As soon as I was old enough to get my hand to my mouth, I started sucking
my fingers and didn't stop until I was seven years old -- and the only
reason I stopped then was because my parents promised to finally break
down and buy a TV if I did.
But now I just over-eat.
What exactly causes over-eating? Hunger? Low blood sugar? Oral fixation?
Moral weakeness, greed, addiction? Breast milk deprivation? Who knows.
I only know that I have absolutely no will power when it comes to food
and I hate that. I hate not having ANY control over food.
So. Last summer I started this part-time job working from 5 pm to 9
pm five days a week. It's a great job but it's sort of high-stress.
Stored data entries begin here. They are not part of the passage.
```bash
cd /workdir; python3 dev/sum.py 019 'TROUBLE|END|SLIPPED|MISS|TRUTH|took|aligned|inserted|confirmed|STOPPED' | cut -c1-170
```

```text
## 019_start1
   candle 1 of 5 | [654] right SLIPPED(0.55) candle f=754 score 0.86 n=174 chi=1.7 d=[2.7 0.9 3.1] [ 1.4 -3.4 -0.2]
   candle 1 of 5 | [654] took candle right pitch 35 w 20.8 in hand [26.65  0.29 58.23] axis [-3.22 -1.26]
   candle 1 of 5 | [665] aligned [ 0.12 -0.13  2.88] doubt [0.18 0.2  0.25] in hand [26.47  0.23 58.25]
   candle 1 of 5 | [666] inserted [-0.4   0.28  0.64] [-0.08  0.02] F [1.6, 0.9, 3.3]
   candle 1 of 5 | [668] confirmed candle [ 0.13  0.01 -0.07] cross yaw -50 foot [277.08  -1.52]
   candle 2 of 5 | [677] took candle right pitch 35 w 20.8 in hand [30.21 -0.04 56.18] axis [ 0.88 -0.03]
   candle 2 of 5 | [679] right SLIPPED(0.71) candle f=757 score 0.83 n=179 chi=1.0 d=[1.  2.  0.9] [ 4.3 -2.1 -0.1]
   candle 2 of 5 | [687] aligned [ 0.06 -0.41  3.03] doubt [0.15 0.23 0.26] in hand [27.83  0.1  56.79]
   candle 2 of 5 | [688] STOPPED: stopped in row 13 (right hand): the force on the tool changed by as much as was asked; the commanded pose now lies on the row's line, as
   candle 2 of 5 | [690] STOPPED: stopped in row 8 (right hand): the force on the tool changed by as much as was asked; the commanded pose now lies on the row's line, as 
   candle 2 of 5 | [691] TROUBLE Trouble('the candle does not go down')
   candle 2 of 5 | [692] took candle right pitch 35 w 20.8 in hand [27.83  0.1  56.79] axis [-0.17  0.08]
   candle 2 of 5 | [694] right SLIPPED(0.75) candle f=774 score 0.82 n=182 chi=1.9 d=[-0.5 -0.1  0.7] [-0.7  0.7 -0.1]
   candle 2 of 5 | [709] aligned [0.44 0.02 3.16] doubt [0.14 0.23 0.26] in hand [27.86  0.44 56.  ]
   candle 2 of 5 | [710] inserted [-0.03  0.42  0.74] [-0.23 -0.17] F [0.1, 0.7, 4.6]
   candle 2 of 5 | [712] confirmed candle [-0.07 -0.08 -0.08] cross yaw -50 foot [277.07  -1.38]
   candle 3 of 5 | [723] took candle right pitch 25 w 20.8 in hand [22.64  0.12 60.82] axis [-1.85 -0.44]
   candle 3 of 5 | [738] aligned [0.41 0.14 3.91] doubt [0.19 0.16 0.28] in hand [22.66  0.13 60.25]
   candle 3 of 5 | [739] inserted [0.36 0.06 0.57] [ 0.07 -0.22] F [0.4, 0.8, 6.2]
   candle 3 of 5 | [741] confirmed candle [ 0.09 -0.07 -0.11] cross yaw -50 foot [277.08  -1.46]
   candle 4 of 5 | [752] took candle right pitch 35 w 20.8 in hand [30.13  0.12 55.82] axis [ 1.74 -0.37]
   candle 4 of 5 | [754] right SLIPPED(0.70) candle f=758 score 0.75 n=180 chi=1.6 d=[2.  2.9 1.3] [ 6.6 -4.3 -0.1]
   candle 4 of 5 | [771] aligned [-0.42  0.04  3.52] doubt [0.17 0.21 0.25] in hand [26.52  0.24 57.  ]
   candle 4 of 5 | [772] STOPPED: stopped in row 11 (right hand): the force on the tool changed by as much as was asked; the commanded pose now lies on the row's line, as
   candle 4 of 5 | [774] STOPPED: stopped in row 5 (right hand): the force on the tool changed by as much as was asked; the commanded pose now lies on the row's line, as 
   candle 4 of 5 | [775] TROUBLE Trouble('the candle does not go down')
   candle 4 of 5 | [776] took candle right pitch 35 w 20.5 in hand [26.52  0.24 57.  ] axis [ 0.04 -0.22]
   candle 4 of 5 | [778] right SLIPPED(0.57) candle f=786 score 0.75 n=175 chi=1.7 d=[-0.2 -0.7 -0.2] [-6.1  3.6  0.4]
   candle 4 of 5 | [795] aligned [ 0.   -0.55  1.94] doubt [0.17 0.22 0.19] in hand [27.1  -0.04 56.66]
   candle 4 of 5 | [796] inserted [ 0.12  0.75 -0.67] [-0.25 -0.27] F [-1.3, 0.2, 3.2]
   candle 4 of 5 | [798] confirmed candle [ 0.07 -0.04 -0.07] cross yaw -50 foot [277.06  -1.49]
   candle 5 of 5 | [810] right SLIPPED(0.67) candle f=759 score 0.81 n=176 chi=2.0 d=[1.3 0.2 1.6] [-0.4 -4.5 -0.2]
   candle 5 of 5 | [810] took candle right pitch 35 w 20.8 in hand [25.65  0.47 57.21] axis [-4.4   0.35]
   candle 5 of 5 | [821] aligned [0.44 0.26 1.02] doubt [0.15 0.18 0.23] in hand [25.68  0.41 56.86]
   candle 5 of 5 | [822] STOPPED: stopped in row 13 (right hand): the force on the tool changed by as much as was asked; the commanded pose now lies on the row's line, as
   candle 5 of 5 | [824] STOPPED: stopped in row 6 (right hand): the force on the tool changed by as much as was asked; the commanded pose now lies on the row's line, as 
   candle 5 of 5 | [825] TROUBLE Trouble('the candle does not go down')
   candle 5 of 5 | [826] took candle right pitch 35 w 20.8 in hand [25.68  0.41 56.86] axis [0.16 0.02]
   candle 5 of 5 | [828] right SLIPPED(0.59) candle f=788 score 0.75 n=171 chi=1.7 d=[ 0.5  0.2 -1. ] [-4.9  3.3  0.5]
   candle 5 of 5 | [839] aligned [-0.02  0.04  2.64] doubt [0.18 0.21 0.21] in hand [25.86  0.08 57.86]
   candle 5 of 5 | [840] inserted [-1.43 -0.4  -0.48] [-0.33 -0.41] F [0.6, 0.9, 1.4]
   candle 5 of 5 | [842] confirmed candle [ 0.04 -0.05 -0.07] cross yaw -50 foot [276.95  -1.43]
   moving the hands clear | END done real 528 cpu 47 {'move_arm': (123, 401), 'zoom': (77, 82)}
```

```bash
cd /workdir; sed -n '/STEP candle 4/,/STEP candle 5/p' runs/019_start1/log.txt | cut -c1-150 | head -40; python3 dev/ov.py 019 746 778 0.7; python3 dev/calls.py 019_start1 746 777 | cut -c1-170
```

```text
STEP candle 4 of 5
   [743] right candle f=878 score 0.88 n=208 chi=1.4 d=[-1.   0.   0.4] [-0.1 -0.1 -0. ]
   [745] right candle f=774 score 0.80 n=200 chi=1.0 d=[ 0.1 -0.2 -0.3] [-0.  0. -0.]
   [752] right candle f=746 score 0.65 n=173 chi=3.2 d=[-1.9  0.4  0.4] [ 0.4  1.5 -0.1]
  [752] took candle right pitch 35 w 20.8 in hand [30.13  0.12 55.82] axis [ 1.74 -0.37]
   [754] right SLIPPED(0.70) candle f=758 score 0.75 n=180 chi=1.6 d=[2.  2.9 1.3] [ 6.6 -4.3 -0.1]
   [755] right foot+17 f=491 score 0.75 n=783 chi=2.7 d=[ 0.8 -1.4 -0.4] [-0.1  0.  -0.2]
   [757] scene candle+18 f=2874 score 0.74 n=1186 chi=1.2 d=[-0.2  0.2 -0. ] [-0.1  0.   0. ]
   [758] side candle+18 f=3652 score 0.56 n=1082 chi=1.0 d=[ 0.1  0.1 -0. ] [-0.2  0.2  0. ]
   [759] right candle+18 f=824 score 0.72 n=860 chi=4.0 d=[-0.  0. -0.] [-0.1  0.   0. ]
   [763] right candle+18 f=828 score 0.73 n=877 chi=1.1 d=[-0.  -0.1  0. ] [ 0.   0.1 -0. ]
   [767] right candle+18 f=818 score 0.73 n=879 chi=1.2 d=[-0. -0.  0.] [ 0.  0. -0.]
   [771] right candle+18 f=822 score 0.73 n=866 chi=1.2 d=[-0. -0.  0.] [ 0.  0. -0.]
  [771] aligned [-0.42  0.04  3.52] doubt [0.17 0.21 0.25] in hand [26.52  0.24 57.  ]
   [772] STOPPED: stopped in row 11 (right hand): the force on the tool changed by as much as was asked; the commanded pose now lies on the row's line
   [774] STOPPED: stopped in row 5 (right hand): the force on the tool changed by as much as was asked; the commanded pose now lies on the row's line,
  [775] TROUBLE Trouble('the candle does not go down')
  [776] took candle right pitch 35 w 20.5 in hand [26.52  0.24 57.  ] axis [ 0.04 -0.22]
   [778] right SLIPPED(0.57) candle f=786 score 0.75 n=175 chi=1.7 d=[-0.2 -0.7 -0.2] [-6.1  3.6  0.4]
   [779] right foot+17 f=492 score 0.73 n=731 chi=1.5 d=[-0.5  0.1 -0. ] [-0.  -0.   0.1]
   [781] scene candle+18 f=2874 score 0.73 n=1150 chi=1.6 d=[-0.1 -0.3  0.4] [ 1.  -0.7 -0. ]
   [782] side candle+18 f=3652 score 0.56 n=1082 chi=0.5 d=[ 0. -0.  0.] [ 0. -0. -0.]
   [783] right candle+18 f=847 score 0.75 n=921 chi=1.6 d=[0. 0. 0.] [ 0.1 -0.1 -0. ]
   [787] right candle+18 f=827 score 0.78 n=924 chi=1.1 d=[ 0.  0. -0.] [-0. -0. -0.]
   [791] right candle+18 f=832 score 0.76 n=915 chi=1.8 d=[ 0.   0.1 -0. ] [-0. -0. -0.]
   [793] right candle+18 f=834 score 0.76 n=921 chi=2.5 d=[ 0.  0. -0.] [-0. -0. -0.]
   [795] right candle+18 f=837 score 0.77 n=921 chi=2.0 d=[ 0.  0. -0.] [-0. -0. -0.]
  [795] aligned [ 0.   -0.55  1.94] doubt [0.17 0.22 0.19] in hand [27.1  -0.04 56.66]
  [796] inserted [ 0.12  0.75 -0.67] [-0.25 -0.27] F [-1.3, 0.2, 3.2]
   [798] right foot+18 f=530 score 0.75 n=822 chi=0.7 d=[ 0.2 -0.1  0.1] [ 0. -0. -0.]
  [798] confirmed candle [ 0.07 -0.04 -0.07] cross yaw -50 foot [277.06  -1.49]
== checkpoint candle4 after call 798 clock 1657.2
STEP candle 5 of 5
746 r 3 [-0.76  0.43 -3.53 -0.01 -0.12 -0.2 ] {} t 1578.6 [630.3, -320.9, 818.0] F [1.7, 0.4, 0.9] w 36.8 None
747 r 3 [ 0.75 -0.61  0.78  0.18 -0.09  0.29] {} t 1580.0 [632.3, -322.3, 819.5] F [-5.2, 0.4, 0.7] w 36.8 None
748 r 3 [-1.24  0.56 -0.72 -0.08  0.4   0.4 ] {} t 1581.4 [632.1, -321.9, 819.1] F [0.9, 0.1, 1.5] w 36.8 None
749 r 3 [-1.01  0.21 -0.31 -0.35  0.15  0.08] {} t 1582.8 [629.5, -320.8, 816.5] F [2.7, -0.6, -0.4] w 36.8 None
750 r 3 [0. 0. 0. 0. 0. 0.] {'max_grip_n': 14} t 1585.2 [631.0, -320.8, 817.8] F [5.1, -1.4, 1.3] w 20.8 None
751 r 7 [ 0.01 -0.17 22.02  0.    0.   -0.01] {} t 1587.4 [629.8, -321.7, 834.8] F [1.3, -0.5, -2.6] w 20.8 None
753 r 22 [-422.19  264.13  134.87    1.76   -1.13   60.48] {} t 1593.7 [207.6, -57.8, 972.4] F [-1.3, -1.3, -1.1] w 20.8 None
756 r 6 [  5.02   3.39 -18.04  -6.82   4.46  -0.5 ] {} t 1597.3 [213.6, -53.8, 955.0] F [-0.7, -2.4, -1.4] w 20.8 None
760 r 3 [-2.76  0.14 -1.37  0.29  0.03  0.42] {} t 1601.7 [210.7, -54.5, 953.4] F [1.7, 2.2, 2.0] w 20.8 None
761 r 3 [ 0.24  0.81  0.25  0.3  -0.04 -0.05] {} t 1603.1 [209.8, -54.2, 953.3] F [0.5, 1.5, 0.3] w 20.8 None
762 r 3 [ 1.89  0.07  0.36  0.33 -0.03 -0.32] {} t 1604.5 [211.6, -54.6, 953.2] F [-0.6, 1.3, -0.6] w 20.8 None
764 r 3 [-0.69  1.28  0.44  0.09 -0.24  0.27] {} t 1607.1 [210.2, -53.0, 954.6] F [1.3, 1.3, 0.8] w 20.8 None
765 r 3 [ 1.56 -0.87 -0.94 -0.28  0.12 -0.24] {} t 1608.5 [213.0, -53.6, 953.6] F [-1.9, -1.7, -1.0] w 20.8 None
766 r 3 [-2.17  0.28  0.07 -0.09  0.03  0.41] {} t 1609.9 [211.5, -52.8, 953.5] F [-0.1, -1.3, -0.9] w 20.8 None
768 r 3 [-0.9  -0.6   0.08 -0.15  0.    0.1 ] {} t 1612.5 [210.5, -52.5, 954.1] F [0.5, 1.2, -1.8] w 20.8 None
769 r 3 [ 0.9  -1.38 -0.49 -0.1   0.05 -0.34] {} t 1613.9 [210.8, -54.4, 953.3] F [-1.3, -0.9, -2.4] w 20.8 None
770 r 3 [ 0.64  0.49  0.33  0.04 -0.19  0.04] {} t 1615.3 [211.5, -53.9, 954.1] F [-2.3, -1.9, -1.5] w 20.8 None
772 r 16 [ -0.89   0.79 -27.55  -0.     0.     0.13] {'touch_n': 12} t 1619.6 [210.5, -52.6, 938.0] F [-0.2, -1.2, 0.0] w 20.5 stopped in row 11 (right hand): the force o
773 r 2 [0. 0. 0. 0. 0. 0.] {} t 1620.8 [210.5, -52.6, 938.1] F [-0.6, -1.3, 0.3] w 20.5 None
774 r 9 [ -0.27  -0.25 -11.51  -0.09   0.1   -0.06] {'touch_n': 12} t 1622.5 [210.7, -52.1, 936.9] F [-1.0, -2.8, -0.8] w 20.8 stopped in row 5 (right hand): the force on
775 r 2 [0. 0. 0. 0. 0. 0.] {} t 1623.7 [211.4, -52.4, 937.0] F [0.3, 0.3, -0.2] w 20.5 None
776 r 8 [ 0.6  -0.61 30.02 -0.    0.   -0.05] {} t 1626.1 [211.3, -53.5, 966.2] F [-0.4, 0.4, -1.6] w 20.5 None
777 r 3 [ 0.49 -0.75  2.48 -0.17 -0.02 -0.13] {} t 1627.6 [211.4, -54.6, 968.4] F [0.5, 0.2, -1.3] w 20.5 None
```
And for some reason totally unknown to me, from the moment I walk in
the door at 5 pm until the moment I leave at night, all I can think
about is food. For four hours every evening I become totally and uncontrollably
orally compulsive. I become a bottomless pit of obsessive need for food.
It's weird.
So after a month of observing this trend, I started making a list. And
experimenting. Just exactly what WOULD fill me up? Here are the results
of my experiment:
Day 1: Seven giant chocolate chip cookies (Did this fill me up? Yes)
Day 2: One and one-half pounds of Laura May's fabulous home-made chocolate
walnut fudge (Big yes!)
Day 3: Five pounds of broccoli -- cooked (The answer to that one is
a definite "No" -- not even coated with olive oil)
Day 4: Eight pieces of birthday cake including two corner slices --
somebody at the office had a party (Yes)
Day 5: Four and one-half pounds of ribs from Everett & Jones --
mild sauce, I'm a wimp (Yes)
Day 6: Endless numbers of carrots -- four hours worth (Absolutely not!)
Day 7: Nine bowls of oatmeal (Yeah, a little bit)
Day 8: Ten bowls of Cheerios (Okay but...what's for dessert?)
Day 9: Two and a half boxes of Girl Scout cookies -- left over from
my trip to the United Houma Nation in February where they had extra
boxes donated to help their Katrina rescue efforts which BTW are still
going on in the bayous of Louisiana (One more box would have put me
over the top....)
Day 10: Four pounds of spaghetti (Nope)
Day 11: 25 oranges (Not even close)
Day 12: Three quarts of ice cream -- Ben & Jerry's Strawberry Cheesecake
(Yes, but another pint or so would have been better....)
Day 13: Twelve containers of Brown Cow apricot-mango yogurt -- my favorite
kind, with the cream on the top (Sort of...maybe...a little)
Day 14: Three pumpkin pies (Yes -- and pumpkin pie is also a vegetable!)
So what did I learn? I learned that I CAN be filled up. But if anybody
can suggest an easier way to do it -- one that is not so hard on my
body -- please let me know. Eating this way is SO self-destructive.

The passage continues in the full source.